THANKS in large part to their now celebrated soccer team’s Cinderella runner-up finish in the recently concluded World Cup, the Netherlands are making waves again. Well, their national soccer team actually are not the only pride of this otherwise low-profile European nation.
Back in 2007, I had the chance to interview Niels Fiejen, one of the best pool players in the world who only recently placed second in this year’s WPA World Eight-Ball Championship. Three years ago, Fiejen was in town not as a professional pool player but as a DJ who headlined a series of gigs not surprisingly called The Cue Sessions.
And here’s how my 2007 encounter with this multi-talented guy turned out as documented by an article I wrote for the Manila Bulletin back then.
THE TERMINATOR
By EDWIN P. SALLAN
ONE way or another, Niels Fiejen knows how to kick butt.

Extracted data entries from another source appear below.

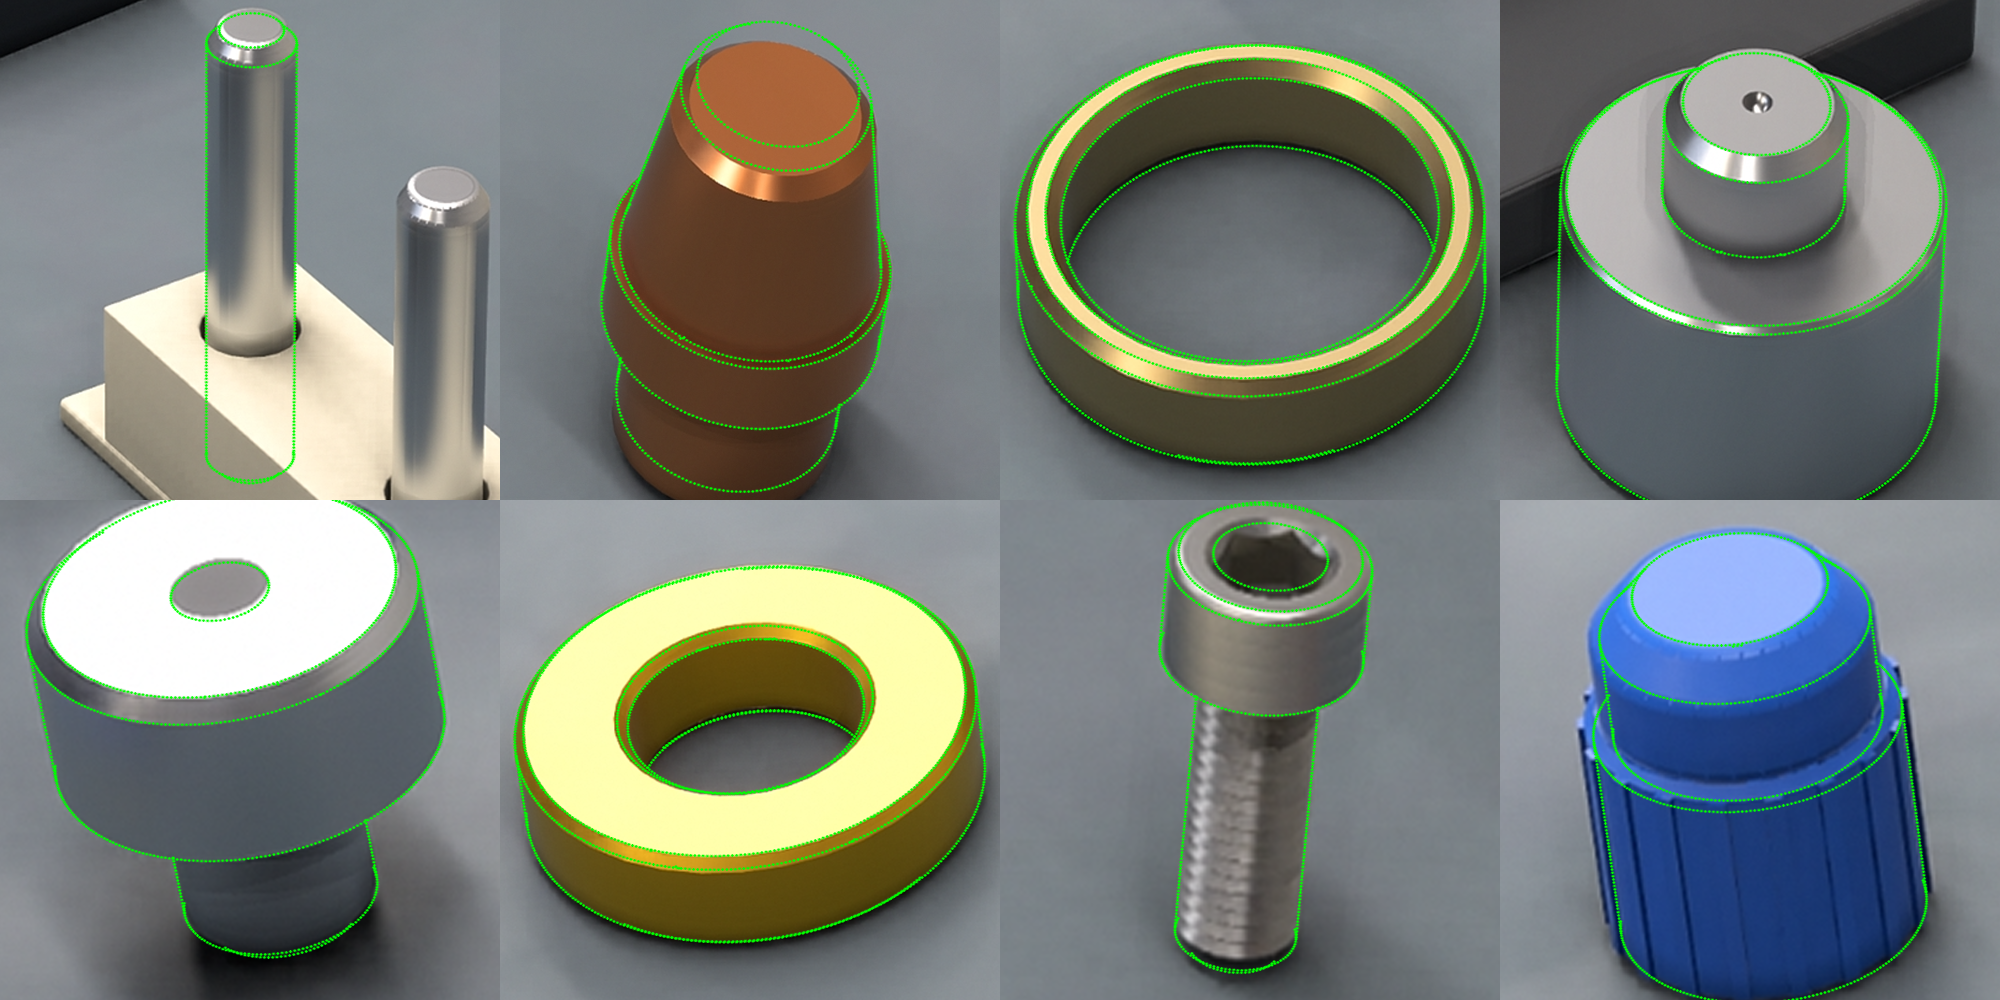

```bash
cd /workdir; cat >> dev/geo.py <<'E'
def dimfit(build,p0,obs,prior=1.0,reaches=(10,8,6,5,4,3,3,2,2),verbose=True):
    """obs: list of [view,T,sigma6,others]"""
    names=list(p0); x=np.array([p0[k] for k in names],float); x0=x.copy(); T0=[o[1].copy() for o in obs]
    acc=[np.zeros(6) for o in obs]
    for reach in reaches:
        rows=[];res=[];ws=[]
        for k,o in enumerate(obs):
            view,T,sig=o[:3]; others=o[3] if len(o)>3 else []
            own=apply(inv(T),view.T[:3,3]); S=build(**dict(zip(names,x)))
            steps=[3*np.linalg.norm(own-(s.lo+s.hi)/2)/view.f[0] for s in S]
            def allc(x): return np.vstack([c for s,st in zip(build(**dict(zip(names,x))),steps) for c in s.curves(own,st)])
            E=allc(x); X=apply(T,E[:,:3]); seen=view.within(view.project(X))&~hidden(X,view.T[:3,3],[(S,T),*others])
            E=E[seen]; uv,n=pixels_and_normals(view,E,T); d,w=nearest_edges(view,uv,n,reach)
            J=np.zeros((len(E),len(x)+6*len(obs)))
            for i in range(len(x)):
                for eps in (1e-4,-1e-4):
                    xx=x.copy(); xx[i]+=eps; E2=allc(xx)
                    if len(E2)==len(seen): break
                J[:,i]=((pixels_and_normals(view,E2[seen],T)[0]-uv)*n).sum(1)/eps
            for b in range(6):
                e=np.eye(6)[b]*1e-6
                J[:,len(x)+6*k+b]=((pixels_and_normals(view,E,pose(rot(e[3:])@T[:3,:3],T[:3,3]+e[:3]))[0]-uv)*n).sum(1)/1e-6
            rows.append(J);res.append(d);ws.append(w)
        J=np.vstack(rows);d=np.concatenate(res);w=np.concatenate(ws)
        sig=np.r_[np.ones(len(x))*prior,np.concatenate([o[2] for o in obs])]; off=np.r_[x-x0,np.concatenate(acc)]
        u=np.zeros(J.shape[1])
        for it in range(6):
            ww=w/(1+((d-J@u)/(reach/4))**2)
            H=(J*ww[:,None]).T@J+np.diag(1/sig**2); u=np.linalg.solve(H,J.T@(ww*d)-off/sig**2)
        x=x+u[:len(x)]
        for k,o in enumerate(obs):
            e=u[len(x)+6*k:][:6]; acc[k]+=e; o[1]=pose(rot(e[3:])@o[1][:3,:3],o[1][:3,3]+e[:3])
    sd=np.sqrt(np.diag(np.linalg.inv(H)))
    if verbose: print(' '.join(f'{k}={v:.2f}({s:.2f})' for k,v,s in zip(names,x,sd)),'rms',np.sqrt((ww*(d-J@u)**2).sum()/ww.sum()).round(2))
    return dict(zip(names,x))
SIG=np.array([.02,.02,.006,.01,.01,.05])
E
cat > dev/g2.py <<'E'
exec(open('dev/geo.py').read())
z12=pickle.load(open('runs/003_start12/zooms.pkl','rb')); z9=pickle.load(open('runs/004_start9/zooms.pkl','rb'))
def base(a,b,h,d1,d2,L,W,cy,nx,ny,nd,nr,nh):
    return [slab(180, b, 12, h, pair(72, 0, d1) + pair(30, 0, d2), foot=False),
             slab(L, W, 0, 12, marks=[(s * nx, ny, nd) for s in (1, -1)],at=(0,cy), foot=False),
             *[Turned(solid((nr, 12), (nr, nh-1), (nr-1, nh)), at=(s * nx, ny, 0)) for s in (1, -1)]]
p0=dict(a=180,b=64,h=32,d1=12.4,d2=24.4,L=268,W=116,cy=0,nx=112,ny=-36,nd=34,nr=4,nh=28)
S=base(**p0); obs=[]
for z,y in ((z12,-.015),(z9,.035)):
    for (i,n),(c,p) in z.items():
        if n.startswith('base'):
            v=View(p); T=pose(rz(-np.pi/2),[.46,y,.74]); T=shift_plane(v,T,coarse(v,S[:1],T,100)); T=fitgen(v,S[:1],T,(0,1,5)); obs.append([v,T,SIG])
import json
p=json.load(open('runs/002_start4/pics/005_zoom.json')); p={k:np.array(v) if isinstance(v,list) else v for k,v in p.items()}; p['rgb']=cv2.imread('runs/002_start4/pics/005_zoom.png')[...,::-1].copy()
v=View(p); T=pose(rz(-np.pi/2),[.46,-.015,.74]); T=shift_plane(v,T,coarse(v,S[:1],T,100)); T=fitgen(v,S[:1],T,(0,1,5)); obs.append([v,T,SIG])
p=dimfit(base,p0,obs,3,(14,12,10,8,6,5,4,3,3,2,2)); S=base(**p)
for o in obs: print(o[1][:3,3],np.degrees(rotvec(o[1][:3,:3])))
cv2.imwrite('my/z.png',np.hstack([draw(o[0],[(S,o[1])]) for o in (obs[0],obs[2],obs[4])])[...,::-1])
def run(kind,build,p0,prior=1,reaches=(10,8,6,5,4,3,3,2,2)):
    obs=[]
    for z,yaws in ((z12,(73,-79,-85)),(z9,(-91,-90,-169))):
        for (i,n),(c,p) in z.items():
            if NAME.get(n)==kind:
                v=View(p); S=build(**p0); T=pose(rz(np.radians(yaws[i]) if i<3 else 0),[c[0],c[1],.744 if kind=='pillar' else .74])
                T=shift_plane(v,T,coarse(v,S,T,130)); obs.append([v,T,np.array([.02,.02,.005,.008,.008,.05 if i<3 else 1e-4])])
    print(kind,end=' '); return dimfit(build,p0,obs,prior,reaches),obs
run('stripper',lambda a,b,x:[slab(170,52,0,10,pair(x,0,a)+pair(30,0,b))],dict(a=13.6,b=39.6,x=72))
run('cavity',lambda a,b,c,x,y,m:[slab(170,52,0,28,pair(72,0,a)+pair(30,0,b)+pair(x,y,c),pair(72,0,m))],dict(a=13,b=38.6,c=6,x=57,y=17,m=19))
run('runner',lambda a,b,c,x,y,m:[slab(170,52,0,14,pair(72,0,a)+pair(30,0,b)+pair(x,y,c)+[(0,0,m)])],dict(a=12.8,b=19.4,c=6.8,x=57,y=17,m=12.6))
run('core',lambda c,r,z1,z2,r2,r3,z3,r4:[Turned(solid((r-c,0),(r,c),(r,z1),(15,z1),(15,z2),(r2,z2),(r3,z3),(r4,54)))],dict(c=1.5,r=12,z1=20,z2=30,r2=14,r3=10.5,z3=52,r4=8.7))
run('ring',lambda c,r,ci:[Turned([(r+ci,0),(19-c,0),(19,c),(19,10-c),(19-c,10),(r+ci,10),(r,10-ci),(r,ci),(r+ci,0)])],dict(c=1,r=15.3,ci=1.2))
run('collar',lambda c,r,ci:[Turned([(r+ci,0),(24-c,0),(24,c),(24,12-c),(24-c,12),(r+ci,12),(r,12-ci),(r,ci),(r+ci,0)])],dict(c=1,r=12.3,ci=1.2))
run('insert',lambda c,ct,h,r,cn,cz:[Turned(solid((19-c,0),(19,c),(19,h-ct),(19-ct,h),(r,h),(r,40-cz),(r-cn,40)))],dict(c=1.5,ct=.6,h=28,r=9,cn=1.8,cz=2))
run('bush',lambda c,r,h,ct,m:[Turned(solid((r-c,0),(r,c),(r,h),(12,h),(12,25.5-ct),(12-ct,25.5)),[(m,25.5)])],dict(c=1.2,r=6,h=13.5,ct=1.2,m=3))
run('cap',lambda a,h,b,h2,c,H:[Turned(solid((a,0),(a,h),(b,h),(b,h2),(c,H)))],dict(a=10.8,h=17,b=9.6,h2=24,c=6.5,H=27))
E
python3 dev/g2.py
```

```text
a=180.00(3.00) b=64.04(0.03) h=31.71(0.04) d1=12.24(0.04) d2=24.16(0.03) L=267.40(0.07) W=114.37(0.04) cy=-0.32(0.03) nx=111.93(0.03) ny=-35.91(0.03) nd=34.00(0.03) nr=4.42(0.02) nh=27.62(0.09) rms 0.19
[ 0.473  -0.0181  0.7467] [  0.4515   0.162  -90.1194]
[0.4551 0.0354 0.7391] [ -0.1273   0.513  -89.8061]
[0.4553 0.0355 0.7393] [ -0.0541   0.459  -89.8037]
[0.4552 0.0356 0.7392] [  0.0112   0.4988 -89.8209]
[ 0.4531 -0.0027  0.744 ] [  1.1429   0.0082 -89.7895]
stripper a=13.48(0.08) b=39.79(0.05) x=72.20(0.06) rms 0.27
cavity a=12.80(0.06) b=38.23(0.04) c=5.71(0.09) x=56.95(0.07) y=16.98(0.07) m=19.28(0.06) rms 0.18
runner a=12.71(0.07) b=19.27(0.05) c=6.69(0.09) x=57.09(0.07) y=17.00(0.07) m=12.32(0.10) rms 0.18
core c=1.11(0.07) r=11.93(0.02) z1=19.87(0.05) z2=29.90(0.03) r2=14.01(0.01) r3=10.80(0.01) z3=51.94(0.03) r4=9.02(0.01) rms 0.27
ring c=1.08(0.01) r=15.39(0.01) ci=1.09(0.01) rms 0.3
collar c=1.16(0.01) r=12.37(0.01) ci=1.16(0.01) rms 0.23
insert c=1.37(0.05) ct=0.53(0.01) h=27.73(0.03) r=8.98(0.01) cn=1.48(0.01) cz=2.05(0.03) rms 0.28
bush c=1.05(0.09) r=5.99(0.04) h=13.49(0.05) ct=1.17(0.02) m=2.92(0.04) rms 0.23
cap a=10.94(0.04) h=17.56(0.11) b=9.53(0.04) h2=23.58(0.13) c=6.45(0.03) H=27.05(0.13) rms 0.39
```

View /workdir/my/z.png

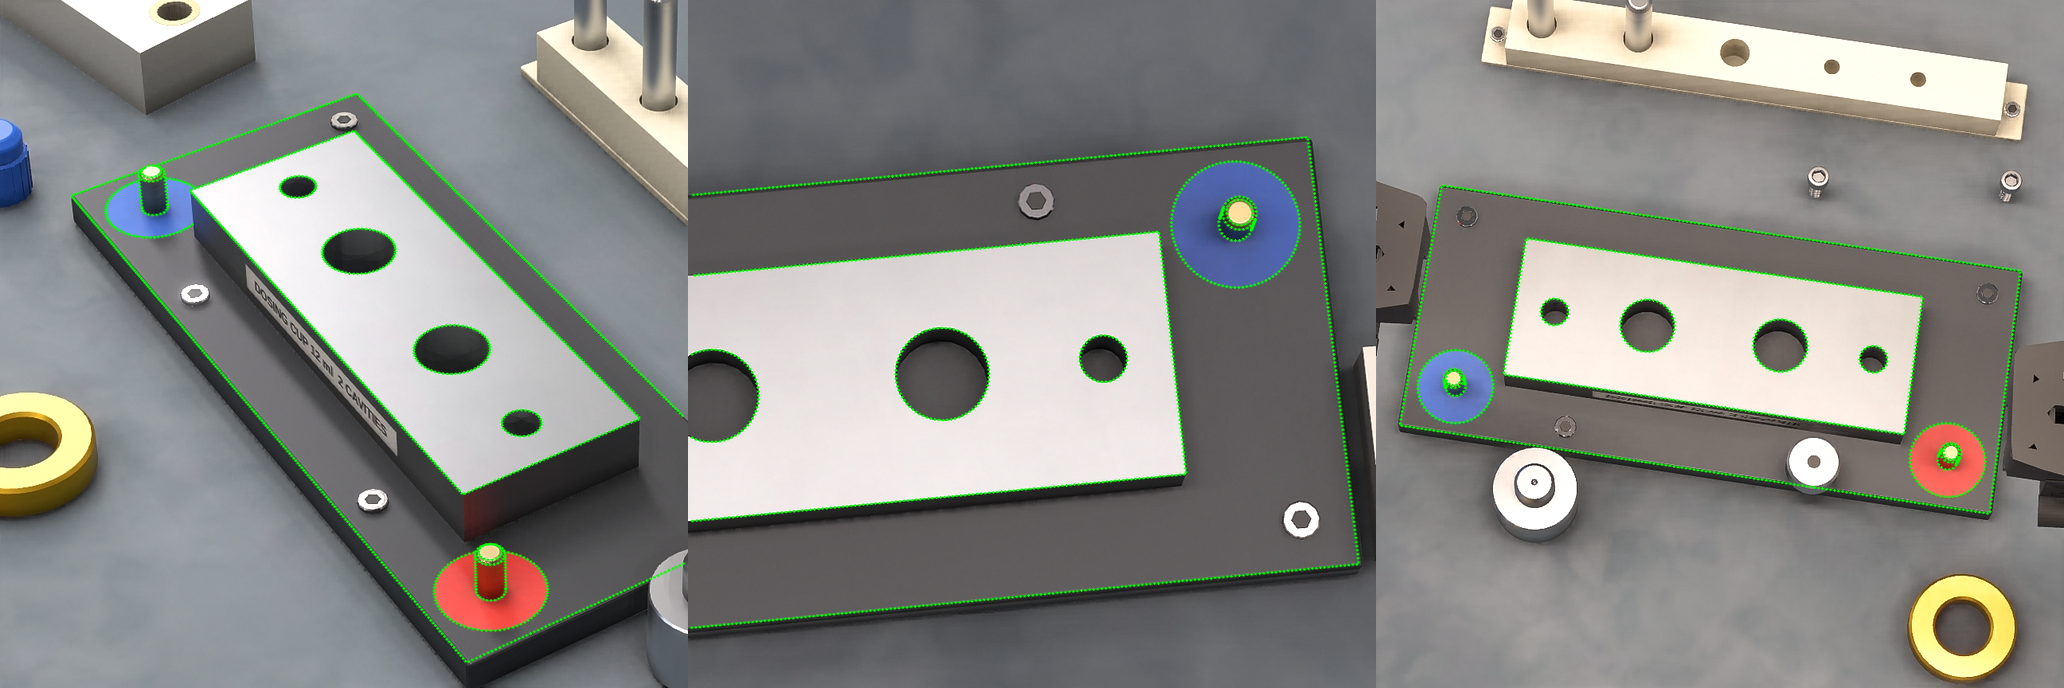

Well, anyone who goes by the moniker The Terminator should know a thing or two about blowing whatever competition comes his way. As a pool player, this incredible Dutchman is simply one of the world’s best, being a member of the same Mosconi team that consists of the best European billiards champion. He is also one of the very few who could lay claim to beating our very own Efren “Bata” Reyes in his own game. As a matter of fact, it was that particular feat that pretty much made his “Terminator” reputation.
“I’ve always been a pool player first and foremost,” he declares. “This game has taught me so much about my personality, my weaknesses and my strengths.”
But Niels admits that his lifelong passion for this particular sport also started at the same time his love for music started. “I was 17 when I started playing pool and it was right about the same time when I bought my first record.”
By 18, Niels was already a DJ “on the side.” “My dad had a CD player with pitch control and a turntable with pitch control by coincidence,” he recalls. “A friend of mine had an old mixer at home which I could have and that was it, I was hooked.”
Niels was a resident DJ in a club called “de Kleine Kunst” in his native Holland for a year and a half (“but only when he’s not playing pool,” he insists) and thrilled patrons there that would number as many as 400 in virtually the same way he dazzled pool fans with his signature moves. As recent as two years ago, Niels was a featured attraction in another hot club called “One Four” in his hometown, The Hague. Here, he will be headlining a series of parties called The Cue Sessions, obviously as a double reference to both his passion for DJ’ing and his background as a pool player.
“As my style kept on developing through the years, I found the ones that I like the most in progressive-house, tech-house, deep-house, house and a little techno,” he reveals. Unlike his celebrated compatriot, Armin van Buuren who was actually in town just a few weeks ago, Niels is not a big on trance. “Everything but trance,” he stresses.
Perhaps the most impressive thing about this guy’s DJ’ing style is that there is nothing complex about it. The guy just keeps everything simple. “Whether it is a pumping beat or nice vocals, whatever makes me move, I got to buy and spin,” he exclaims. With a spinning speed that “lies between 126 to 136 beats per minute,” his sets have a way of telling everyone to “just shut up and dance.” His own mixes (Spring, Summer, Fall and Winter ’06 and “07) that anyone can personally download can attest to this.
It also shows in his candor. Niels is not the type of DJ who tries to impress people with a supposedly vast knowledge of music and genres. He doesn’t dazzle interviewers by mentioning musical influences that no one’s ever heard of. He admits to listening to “regular hit music, slower music, Top 40, reggae, house, the 80’s, Maroon 5, Keane, Coldplay, Blues Traveler, you know, everything really.”
This is probably what makes him just as adept at the turntable as he is with a cue stick. One way or another, Niels Feijens does really know how to kick butt.